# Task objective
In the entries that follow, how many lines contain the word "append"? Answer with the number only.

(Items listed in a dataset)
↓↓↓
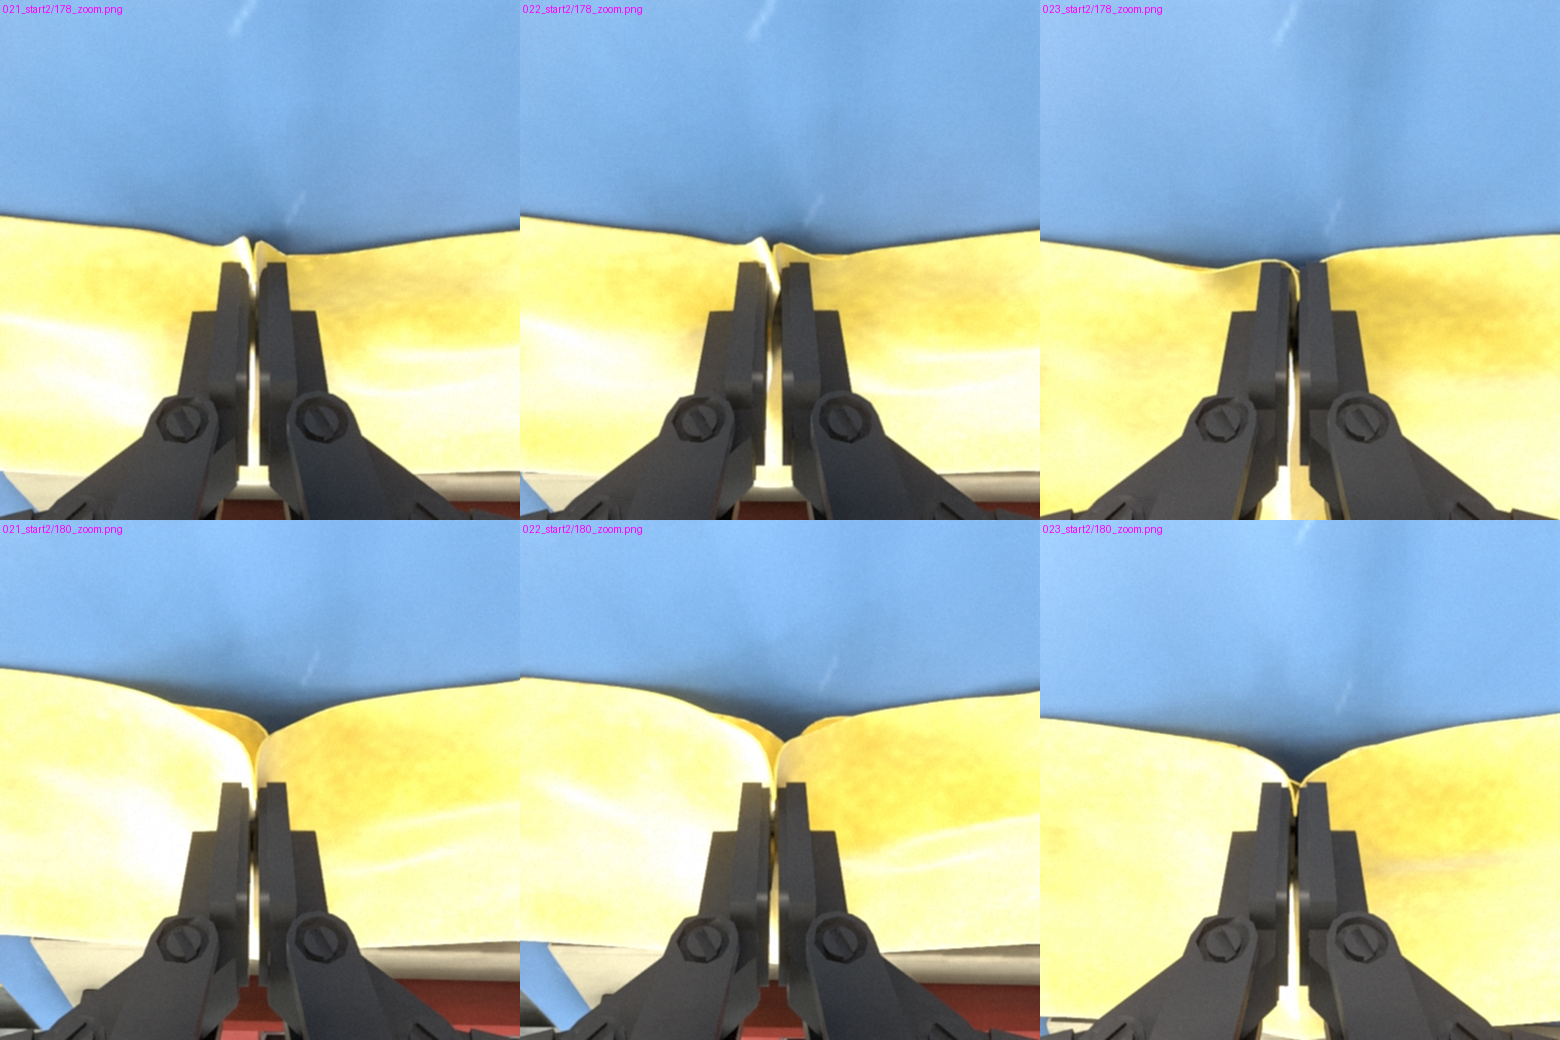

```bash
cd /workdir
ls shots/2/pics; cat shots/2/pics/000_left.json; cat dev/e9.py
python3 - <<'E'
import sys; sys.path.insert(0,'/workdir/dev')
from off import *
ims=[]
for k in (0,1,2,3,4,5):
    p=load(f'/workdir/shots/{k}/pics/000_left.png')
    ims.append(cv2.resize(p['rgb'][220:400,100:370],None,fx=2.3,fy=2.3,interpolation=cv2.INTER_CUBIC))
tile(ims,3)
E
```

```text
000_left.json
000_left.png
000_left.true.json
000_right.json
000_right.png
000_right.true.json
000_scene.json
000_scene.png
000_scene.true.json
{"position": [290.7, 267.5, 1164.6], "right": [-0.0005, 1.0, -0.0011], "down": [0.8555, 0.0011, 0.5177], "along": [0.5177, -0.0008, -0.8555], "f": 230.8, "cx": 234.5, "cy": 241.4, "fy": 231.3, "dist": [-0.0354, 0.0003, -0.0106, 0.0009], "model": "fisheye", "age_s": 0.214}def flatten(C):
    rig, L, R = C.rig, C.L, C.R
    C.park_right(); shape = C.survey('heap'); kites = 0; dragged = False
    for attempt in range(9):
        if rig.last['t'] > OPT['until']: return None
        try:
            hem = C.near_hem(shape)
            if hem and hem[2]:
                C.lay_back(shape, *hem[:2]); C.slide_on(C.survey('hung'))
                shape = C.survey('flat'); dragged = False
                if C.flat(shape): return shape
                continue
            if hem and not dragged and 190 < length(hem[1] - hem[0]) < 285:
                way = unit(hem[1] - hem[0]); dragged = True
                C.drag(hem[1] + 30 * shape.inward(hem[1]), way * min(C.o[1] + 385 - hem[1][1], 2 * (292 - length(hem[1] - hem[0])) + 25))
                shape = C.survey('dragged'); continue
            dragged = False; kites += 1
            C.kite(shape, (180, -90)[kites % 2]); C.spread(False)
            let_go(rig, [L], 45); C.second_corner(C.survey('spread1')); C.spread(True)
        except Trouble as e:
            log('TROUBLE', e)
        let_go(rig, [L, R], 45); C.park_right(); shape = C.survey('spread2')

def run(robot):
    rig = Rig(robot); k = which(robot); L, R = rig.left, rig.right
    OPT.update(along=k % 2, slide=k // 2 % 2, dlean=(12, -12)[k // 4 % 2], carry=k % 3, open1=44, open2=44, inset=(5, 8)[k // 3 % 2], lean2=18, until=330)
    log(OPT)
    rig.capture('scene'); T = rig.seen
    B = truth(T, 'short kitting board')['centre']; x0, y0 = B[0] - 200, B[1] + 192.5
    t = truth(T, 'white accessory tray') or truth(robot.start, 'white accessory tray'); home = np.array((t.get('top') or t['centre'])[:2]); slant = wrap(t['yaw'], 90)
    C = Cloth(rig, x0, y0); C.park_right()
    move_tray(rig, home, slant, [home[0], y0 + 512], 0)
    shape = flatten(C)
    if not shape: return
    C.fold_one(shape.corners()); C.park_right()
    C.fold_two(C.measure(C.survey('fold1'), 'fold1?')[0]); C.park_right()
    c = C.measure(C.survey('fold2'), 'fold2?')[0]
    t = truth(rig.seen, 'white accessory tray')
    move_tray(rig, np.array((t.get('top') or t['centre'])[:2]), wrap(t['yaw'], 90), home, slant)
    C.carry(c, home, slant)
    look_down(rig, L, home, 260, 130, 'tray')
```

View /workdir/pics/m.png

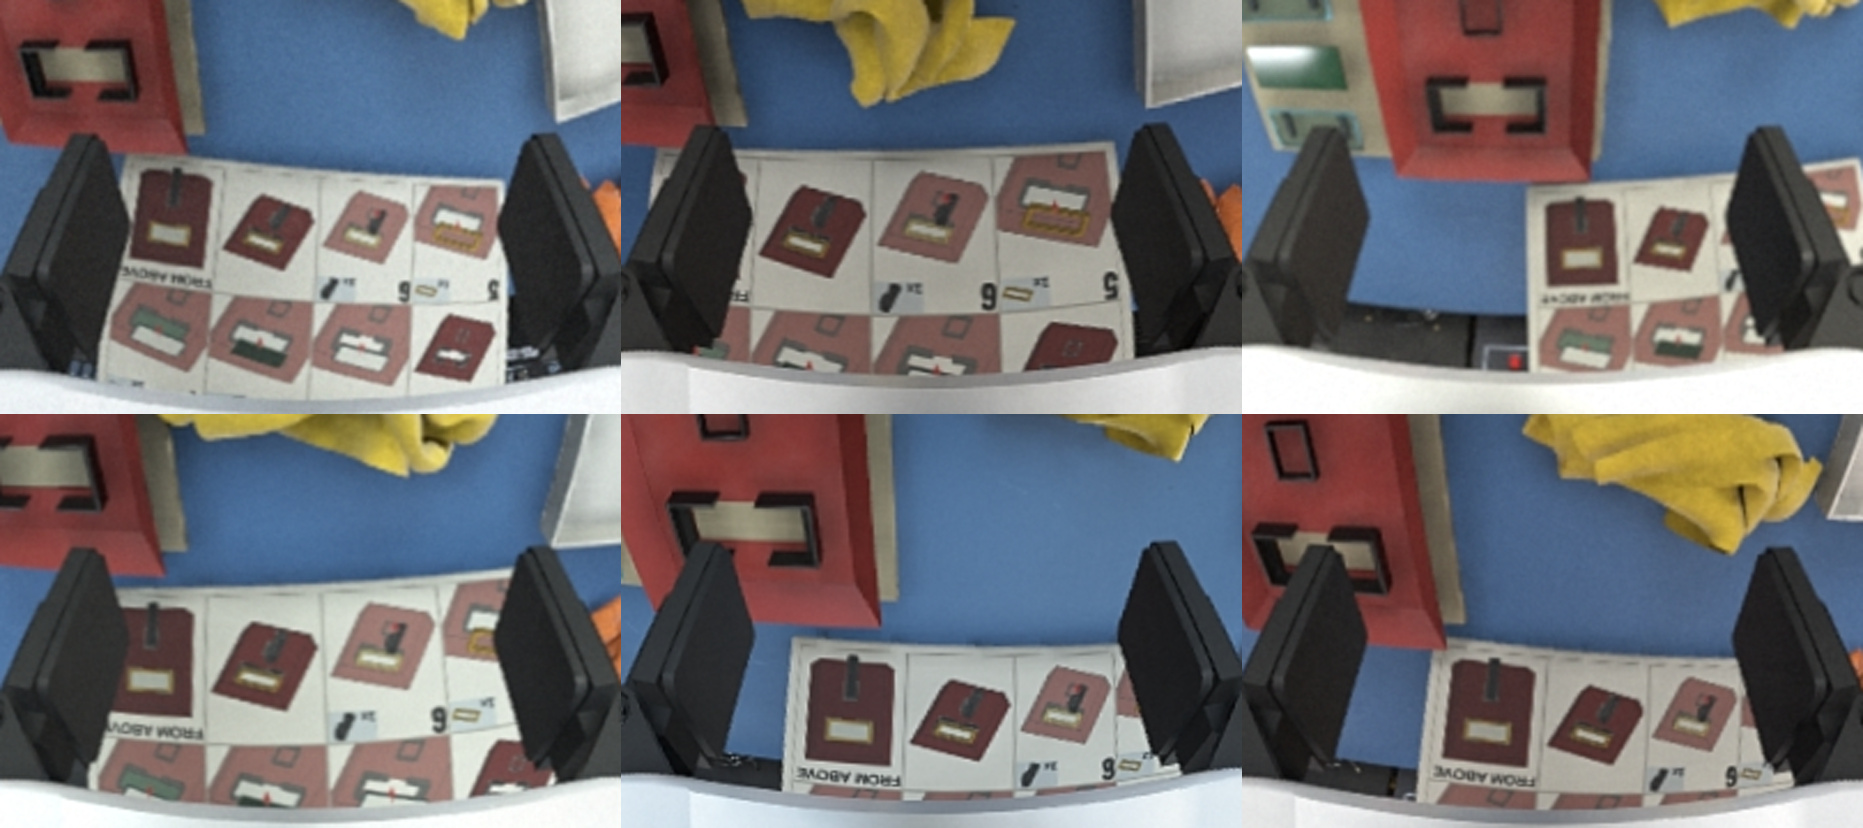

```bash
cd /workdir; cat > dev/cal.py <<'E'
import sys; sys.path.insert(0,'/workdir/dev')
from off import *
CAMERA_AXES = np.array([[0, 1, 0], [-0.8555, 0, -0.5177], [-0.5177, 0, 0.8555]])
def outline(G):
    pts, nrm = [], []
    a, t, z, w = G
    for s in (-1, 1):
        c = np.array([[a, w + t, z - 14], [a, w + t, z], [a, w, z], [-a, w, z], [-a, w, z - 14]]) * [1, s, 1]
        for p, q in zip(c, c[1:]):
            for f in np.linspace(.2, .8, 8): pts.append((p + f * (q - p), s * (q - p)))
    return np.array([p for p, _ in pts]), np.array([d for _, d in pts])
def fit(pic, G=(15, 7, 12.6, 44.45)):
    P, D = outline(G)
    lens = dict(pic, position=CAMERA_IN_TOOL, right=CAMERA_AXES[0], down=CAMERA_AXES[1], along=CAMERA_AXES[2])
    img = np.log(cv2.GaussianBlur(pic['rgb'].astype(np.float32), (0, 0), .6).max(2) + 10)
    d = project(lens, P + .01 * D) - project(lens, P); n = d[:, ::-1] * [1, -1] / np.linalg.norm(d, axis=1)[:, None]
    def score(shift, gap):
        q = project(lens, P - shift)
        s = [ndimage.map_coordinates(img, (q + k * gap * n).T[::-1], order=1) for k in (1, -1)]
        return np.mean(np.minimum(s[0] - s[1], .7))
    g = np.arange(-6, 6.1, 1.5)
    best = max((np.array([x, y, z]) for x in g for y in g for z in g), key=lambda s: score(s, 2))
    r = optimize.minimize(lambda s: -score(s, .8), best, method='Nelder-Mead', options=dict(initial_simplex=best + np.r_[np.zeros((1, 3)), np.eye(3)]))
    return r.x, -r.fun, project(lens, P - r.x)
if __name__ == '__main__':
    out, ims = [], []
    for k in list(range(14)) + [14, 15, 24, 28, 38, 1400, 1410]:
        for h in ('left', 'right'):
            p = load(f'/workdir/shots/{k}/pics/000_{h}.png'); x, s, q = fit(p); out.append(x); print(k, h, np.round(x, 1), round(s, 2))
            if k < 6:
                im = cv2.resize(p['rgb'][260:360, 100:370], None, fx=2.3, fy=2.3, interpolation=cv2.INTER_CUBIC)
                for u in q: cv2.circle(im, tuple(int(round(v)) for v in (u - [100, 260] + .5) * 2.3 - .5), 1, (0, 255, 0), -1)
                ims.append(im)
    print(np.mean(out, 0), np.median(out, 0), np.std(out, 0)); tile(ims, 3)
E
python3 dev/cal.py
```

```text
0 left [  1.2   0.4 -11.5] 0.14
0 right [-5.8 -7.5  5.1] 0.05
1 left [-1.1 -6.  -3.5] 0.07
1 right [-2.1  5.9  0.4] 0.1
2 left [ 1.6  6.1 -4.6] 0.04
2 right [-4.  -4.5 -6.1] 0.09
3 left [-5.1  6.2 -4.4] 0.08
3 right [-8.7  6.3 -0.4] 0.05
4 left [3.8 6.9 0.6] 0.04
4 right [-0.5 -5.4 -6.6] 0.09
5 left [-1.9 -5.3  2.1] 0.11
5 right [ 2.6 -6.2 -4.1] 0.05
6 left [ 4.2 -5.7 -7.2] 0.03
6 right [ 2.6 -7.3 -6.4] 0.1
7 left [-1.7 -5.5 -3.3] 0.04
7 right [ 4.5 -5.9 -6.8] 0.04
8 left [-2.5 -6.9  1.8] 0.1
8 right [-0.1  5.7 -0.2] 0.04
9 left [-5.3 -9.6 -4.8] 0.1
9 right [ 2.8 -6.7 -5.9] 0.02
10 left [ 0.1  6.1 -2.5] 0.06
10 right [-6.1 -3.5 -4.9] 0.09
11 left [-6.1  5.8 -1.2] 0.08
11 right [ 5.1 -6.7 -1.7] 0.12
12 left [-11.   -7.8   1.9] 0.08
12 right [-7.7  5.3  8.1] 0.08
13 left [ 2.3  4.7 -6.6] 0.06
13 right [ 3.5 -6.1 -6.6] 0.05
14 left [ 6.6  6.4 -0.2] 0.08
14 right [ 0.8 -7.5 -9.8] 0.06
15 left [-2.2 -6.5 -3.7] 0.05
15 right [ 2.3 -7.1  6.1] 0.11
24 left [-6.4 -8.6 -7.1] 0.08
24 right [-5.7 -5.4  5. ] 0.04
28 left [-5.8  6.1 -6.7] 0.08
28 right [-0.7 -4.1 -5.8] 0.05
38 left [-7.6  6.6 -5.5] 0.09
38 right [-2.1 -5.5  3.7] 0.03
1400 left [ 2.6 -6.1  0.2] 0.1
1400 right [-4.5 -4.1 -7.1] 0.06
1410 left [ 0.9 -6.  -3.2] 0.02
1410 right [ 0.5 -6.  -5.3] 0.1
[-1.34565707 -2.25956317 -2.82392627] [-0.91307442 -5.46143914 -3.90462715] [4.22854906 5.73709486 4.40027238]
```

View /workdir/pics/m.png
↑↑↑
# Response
4